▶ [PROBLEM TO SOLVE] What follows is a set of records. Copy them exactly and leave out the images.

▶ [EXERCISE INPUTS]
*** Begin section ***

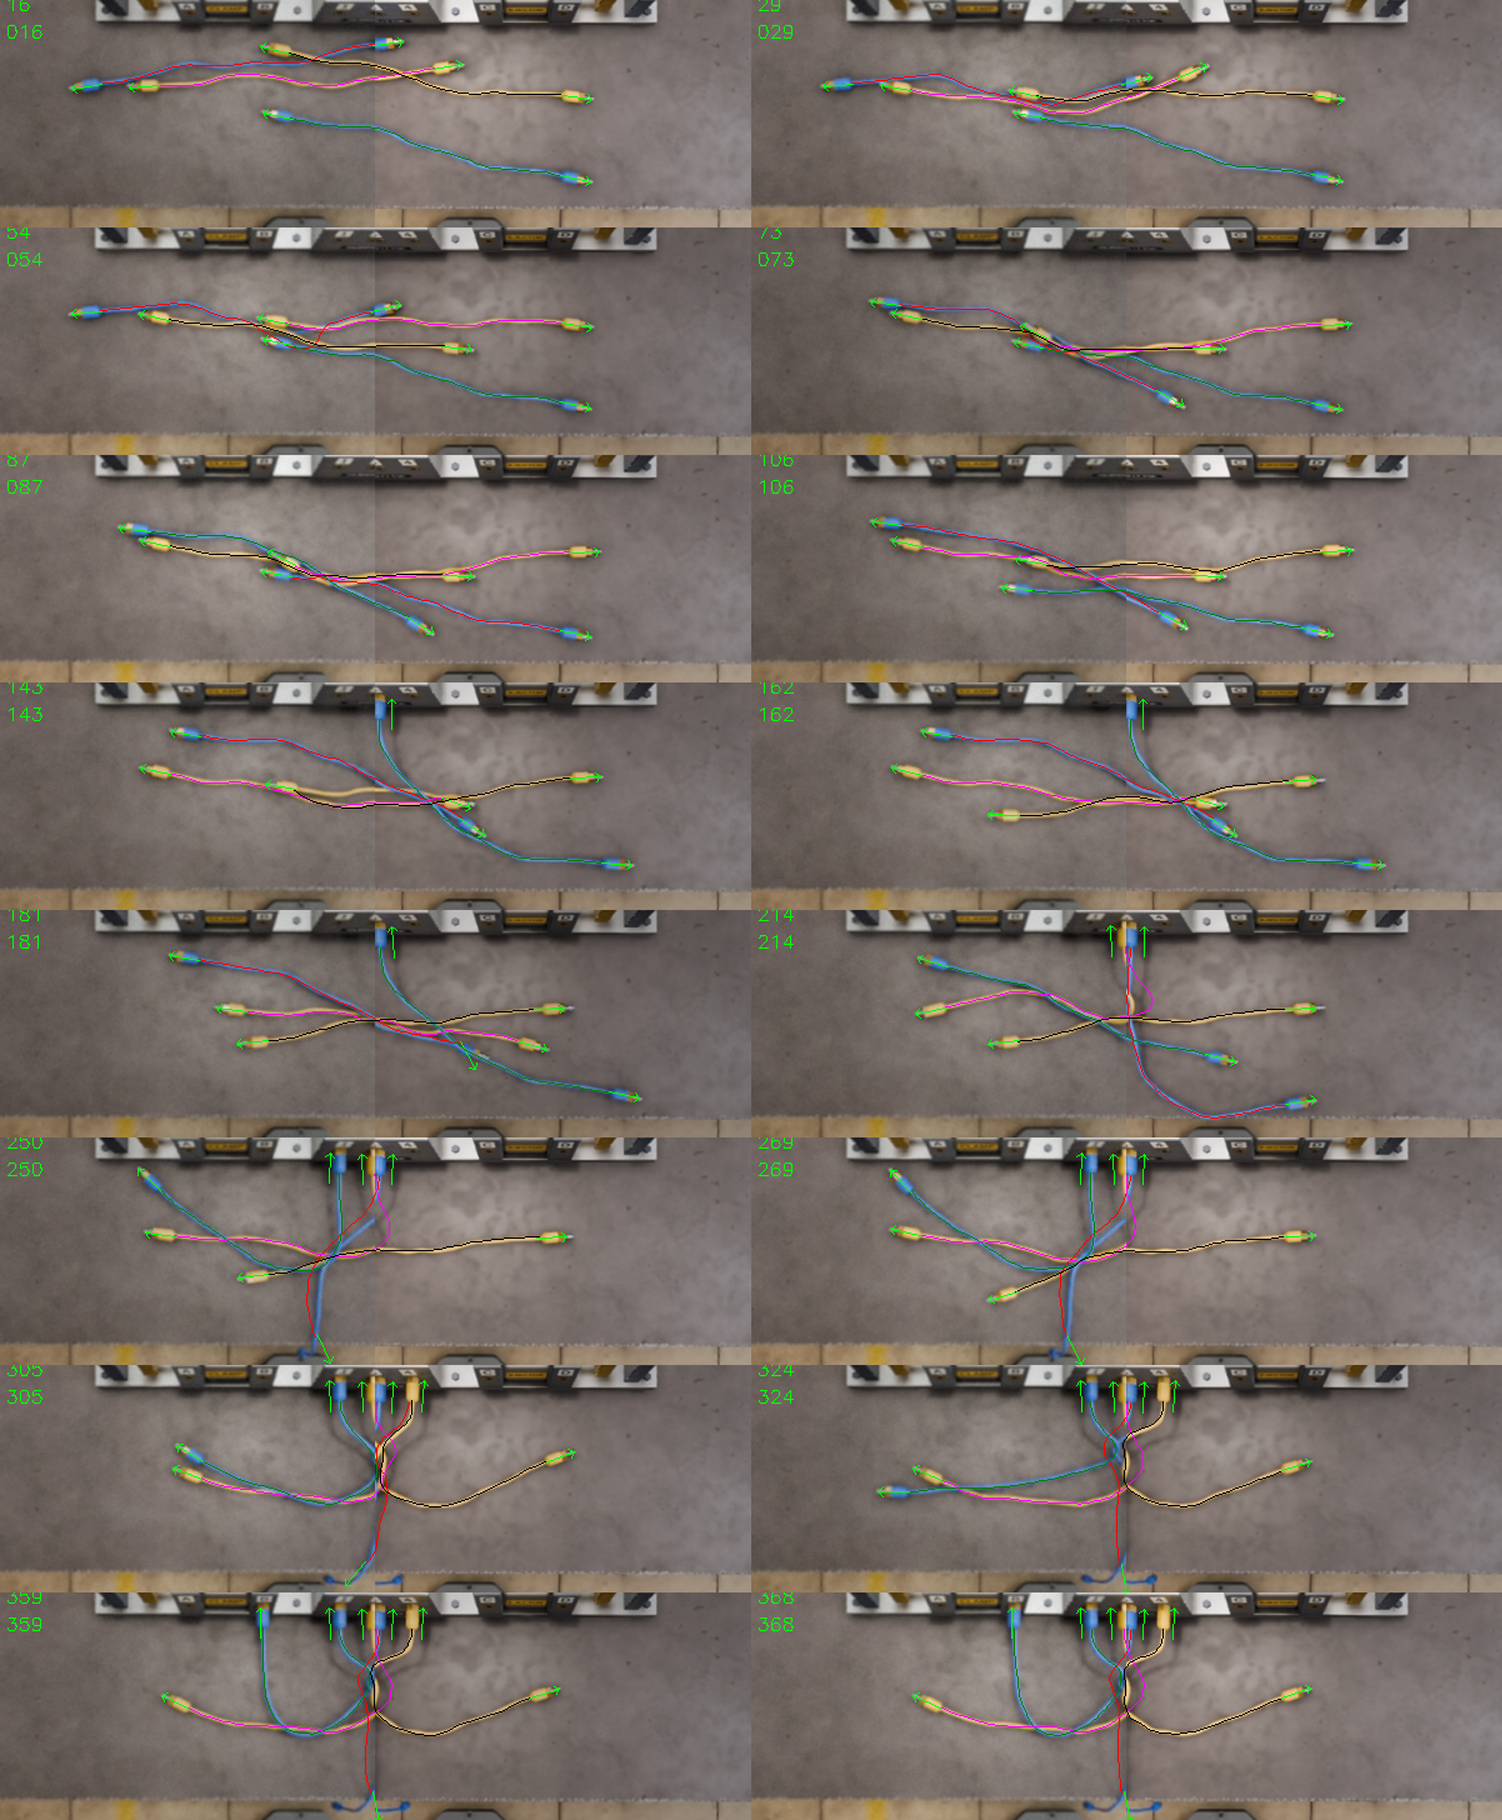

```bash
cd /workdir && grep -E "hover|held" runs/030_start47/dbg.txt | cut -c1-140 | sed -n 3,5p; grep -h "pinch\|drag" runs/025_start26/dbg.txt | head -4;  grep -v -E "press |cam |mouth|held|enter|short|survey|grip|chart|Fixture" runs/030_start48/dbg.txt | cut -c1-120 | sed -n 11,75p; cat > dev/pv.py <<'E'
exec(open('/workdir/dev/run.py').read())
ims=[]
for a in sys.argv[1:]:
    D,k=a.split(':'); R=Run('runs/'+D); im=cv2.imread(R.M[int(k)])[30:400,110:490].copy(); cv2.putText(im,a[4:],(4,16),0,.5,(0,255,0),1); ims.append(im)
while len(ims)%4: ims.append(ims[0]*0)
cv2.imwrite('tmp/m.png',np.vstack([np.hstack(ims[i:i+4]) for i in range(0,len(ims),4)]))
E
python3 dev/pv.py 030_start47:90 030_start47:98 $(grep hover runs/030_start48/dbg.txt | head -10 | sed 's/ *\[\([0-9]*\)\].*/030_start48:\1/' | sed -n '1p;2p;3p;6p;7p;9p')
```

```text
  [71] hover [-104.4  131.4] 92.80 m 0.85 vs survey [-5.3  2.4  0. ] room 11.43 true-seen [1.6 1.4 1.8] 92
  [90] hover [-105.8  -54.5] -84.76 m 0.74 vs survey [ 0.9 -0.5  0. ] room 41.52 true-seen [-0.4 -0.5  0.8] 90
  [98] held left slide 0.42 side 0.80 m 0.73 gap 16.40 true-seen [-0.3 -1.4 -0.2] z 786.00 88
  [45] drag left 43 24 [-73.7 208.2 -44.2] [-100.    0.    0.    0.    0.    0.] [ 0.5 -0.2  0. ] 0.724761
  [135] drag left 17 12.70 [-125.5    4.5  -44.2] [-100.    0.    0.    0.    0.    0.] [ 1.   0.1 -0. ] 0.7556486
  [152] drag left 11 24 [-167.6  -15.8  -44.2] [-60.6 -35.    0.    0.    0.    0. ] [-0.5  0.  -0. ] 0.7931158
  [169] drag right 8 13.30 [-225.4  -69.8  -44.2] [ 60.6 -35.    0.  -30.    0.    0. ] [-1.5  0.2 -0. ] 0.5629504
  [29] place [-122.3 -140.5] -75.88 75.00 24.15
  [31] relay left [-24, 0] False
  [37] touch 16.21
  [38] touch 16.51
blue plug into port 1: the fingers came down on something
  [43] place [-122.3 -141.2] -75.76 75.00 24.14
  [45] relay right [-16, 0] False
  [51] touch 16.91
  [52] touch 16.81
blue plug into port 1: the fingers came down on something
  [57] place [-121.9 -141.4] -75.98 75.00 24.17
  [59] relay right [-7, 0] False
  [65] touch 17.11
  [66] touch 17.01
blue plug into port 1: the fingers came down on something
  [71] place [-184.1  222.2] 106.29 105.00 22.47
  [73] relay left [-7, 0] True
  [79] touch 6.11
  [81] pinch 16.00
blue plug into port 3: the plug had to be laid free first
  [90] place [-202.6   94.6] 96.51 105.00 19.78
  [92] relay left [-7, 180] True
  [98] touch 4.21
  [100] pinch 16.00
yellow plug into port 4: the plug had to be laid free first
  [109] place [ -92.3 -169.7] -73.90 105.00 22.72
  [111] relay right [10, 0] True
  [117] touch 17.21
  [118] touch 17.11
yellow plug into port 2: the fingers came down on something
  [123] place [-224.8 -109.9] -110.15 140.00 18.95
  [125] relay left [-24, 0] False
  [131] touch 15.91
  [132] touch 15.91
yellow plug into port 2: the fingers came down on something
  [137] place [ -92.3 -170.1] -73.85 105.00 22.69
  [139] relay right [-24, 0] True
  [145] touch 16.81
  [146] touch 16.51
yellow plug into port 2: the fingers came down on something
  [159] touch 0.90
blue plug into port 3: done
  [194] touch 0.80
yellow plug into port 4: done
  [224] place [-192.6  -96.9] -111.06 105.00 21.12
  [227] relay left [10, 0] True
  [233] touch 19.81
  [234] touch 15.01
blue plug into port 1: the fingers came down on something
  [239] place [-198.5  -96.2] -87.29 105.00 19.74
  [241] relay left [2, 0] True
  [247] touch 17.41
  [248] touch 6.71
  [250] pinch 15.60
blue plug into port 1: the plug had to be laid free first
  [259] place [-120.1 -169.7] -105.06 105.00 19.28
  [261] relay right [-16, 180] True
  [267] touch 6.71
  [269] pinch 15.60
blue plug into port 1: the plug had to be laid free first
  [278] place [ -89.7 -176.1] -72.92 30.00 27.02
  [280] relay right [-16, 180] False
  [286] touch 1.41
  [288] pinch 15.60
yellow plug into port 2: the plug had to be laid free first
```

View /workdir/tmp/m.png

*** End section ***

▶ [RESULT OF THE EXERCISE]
```bash
cd /workdir && grep -E "hover|held" runs/030_start47/dbg.txt | cut -c1-140 | sed -n 3,5p; grep -h "pinch\|drag" runs/025_start26/dbg.txt | head -4;  grep -v -E "press |cam |mouth|held|enter|short|survey|grip|chart|Fixture" runs/030_start48/dbg.txt | cut -c1-120 | sed -n 11,75p; cat > dev/pv.py <<'E'
exec(open('/workdir/dev/run.py').read())
ims=[]
for a in sys.argv[1:]:
    D,k=a.split(':'); R=Run('runs/'+D); im=cv2.imread(R.M[int(k)])[30:400,110:490].copy(); cv2.putText(im,a[4:],(4,16),0,.5,(0,255,0),1); ims.append(im)
while len(ims)%4: ims.append(ims[0]*0)
cv2.imwrite('tmp/m.png',np.vstack([np.hstack(ims[i:i+4]) for i in range(0,len(ims),4)]))
E
python3 dev/pv.py 030_start47:90 030_start47:98 $(grep hover runs/030_start48/dbg.txt | head -10 | sed 's/ *\[\([0-9]*\)\].*/030_start48:\1/' | sed -n '1p;2p;3p;6p;7p;9p')
```

```text
  [71] hover [-104.4  131.4] 92.80 m 0.85 vs survey [-5.3  2.4  0. ] room 11.43 true-seen [1.6 1.4 1.8] 92
  [90] hover [-105.8  -54.5] -84.76 m 0.74 vs survey [ 0.9 -0.5  0. ] room 41.52 true-seen [-0.4 -0.5  0.8] 90
  [98] held left slide 0.42 side 0.80 m 0.73 gap 16.40 true-seen [-0.3 -1.4 -0.2] z 786.00 88
  [45] drag left 43 24 [-73.7 208.2 -44.2] [-100.    0.    0.    0.    0.    0.] [ 0.5 -0.2  0. ] 0.724761
  [135] drag left 17 12.70 [-125.5    4.5  -44.2] [-100.    0.    0.    0.    0.    0.] [ 1.   0.1 -0. ] 0.7556486
  [152] drag left 11 24 [-167.6  -15.8  -44.2] [-60.6 -35.    0.    0.    0.    0. ] [-0.5  0.  -0. ] 0.7931158
  [169] drag right 8 13.30 [-225.4  -69.8  -44.2] [ 60.6 -35.    0.  -30.    0.    0. ] [-1.5  0.2 -0. ] 0.5629504
  [29] place [-122.3 -140.5] -75.88 75.00 24.15
  [31] relay left [-24, 0] False
  [37] touch 16.21
  [38] touch 16.51
blue plug into port 1: the fingers came down on something
  [43] place [-122.3 -141.2] -75.76 75.00 24.14
  [45] relay right [-16, 0] False
  [51] touch 16.91
  [52] touch 16.81
blue plug into port 1: the fingers came down on something
  [57] place [-121.9 -141.4] -75.98 75.00 24.17
  [59] relay right [-7, 0] False
  [65] touch 17.11
  [66] touch 17.01
blue plug into port 1: the fingers came down on something
  [71] place [-184.1  222.2] 106.29 105.00 22.47
  [73] relay left [-7, 0] True
  [79] touch 6.11
  [81] pinch 16.00
blue plug into port 3: the plug had to be laid free first
  [90] place [-202.6   94.6] 96.51 105.00 19.78
  [92] relay left [-7, 180] True
  [98] touch 4.21
  [100] pinch 16.00
yellow plug into port 4: the plug had to be laid free first
  [109] place [ -92.3 -169.7] -73.90 105.00 22.72
  [111] relay right [10, 0] True
  [117] touch 17.21
  [118] touch 17.11
yellow plug into port 2: the fingers came down on something
  [123] place [-224.8 -109.9] -110.15 140.00 18.95
  [125] relay left [-24, 0] False
  [131] touch 15.91
  [132] touch 15.91
yellow plug into port 2: the fingers came down on something
  [137] place [ -92.3 -170.1] -73.85 105.00 22.69
  [139] relay right [-24, 0] True
  [145] touch 16.81
  [146] touch 16.51
yellow plug into port 2: the fingers came down on something
  [159] touch 0.90
blue plug into port 3: done
  [194] touch 0.80
yellow plug into port 4: done
  [224] place [-192.6  -96.9] -111.06 105.00 21.12
  [227] relay left [10, 0] True
  [233] touch 19.81
  [234] touch 15.01
blue plug into port 1: the fingers came down on something
  [239] place [-198.5  -96.2] -87.29 105.00 19.74
  [241] relay left [2, 0] True
  [247] touch 17.41
  [248] touch 6.71
  [250] pinch 15.60
blue plug into port 1: the plug had to be laid free first
  [259] place [-120.1 -169.7] -105.06 105.00 19.28
  [261] relay right [-16, 180] True
  [267] touch 6.71
  [269] pinch 15.60
blue plug into port 1: the plug had to be laid free first
  [278] place [ -89.7 -176.1] -72.92 30.00 27.02
  [280] relay right [-16, 180] False
  [286] touch 1.41
  [288] pinch 15.60
yellow plug into port 2: the plug had to be laid free first
```

View /workdir/tmp/m.png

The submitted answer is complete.